There are those who disagree with the decisions of banks and investment institutions that fail to cut-and-run from any and all coal mining and power generation — and, as I have said in the past, it’s a valid strategy and complaint. However, as I have also said in the past there are two options at hand, and Barclays has taken an active hand in the second of these options.
“We believe that engagement with clients on their own transition to a low carbon economy is preferable to simply exiting relationships,” Vicky McAllister said via email. “Barclays would like to help finance this transition and explore commercial opportunities in the green finance space.”

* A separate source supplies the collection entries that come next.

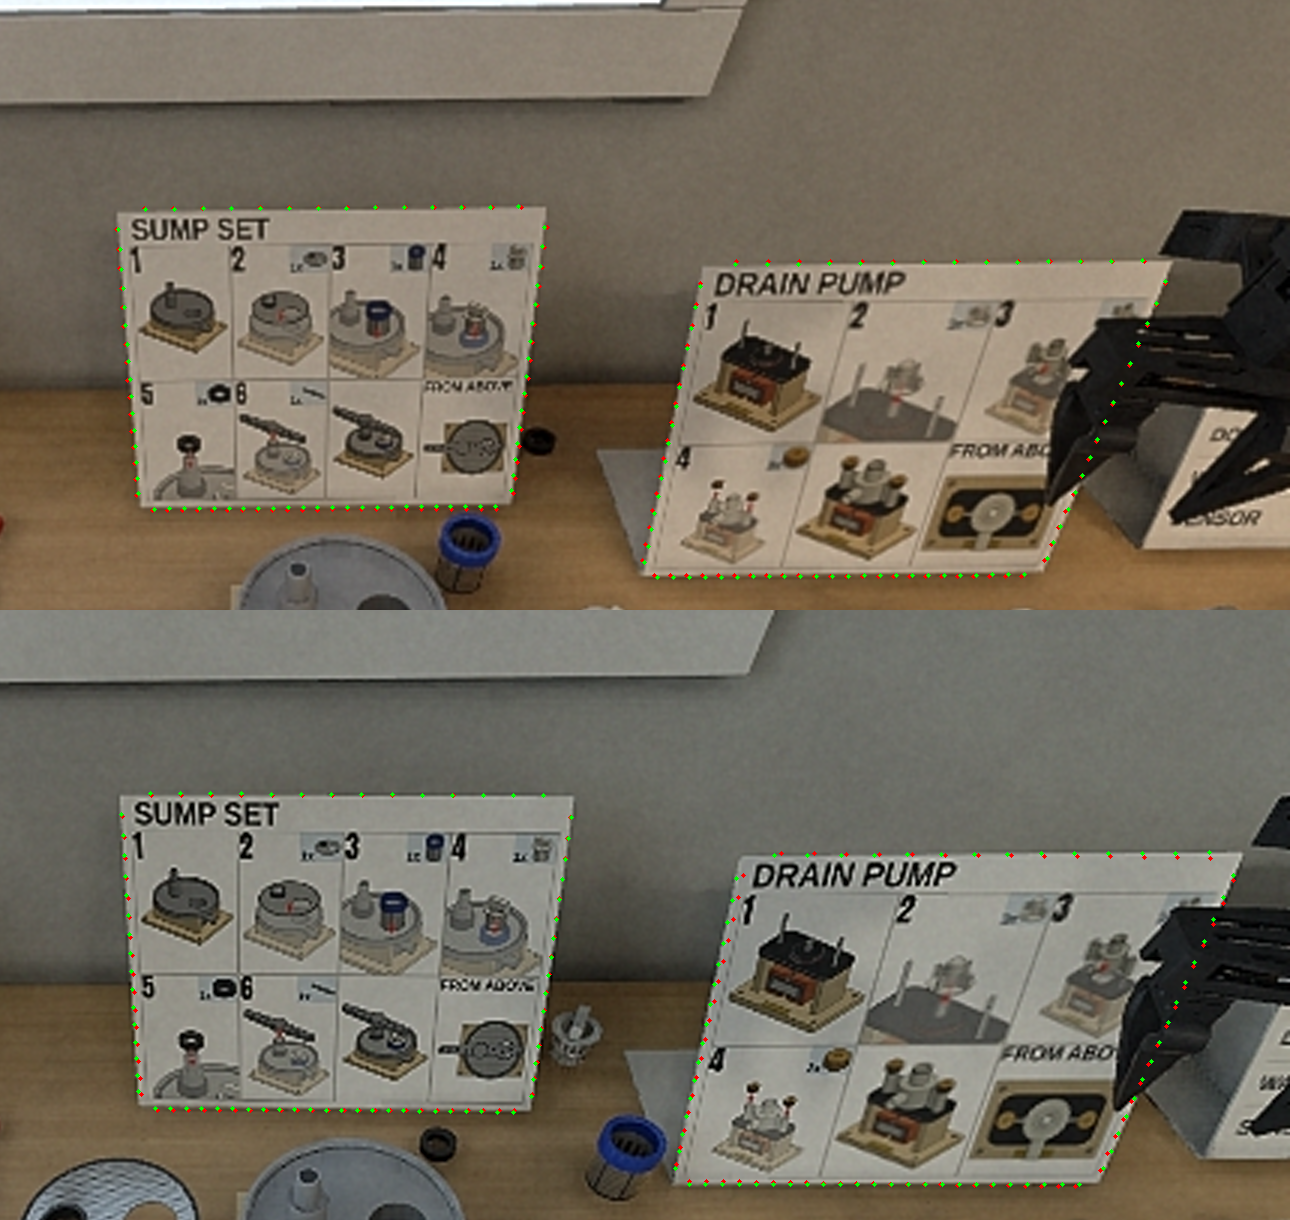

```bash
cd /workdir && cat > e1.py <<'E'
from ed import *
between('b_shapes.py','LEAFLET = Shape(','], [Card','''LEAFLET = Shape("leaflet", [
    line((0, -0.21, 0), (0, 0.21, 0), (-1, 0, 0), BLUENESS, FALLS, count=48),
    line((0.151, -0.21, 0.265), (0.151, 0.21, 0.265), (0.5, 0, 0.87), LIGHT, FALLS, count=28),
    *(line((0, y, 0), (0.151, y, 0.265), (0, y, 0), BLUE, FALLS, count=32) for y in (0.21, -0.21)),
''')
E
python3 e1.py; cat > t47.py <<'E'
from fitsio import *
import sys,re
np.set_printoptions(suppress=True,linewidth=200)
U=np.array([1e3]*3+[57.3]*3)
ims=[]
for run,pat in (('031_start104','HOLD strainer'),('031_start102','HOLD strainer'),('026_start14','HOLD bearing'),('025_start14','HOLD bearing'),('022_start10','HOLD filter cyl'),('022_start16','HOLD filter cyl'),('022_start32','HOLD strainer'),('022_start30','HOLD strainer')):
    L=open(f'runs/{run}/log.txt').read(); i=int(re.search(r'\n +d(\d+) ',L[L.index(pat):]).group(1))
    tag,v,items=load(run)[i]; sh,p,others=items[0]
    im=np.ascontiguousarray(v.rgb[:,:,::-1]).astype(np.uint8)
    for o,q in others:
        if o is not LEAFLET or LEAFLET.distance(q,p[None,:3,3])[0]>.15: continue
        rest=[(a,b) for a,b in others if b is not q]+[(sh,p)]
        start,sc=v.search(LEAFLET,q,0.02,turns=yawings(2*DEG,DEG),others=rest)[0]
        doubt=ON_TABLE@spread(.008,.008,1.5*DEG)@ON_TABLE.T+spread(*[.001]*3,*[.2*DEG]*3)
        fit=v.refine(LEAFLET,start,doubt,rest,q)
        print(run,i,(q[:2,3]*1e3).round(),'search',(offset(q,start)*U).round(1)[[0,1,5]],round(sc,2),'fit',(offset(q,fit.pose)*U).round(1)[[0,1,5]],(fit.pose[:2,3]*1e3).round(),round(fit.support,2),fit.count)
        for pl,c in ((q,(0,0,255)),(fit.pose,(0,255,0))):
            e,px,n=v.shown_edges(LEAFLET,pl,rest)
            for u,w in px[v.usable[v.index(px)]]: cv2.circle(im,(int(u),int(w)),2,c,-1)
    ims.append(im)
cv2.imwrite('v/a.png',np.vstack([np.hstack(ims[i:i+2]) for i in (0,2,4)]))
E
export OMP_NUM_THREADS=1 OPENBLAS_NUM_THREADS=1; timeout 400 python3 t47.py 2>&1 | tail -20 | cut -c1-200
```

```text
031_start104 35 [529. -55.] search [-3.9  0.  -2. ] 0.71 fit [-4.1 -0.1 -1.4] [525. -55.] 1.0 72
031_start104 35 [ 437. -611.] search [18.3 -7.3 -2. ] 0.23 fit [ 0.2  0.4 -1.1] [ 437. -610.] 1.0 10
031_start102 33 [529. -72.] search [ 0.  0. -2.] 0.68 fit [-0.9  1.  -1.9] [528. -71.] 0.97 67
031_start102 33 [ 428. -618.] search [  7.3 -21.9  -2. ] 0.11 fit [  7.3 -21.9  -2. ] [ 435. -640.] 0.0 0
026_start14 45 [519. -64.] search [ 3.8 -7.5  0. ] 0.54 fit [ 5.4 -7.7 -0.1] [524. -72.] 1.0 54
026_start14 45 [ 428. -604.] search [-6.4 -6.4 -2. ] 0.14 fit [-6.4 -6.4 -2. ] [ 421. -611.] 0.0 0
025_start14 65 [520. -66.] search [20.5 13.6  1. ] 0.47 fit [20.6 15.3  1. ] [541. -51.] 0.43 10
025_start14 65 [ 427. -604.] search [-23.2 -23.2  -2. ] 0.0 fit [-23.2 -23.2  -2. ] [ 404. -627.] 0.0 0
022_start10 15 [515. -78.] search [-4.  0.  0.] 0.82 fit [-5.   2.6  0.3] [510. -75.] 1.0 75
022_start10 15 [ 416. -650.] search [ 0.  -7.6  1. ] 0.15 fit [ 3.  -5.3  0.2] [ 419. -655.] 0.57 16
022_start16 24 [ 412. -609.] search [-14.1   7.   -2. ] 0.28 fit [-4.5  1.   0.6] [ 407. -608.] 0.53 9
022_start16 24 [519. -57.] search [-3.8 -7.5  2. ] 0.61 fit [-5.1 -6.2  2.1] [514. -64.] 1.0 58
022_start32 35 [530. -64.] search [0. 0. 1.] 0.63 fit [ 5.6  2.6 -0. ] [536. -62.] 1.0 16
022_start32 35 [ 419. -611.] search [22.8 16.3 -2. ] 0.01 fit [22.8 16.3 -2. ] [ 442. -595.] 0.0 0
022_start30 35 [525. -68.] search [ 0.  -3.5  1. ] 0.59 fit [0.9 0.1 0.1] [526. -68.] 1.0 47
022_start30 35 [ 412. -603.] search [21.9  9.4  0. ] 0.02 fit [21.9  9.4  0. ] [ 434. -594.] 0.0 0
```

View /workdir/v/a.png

Additionally, Barclays will be actively seeking to better its coal policy in the next few months. “We welcome feedback on our statement and consider this the first stage in a longer journey,” Vicky McAllister explained to me. “We aim to collate feedback from stakeholders and will incorporate this into a review of the Statement over the coming months.”
Barclays has been working hard of late to modify its green offerings and policies, supported by its Green Product Framework which was developed in partnership with Sustainalytics, a leading environmental social governance (ESG) research and ratings company. Barclays has also launched a first-to-market green mortgage product and was the UK’s first bank to issue its own green bond.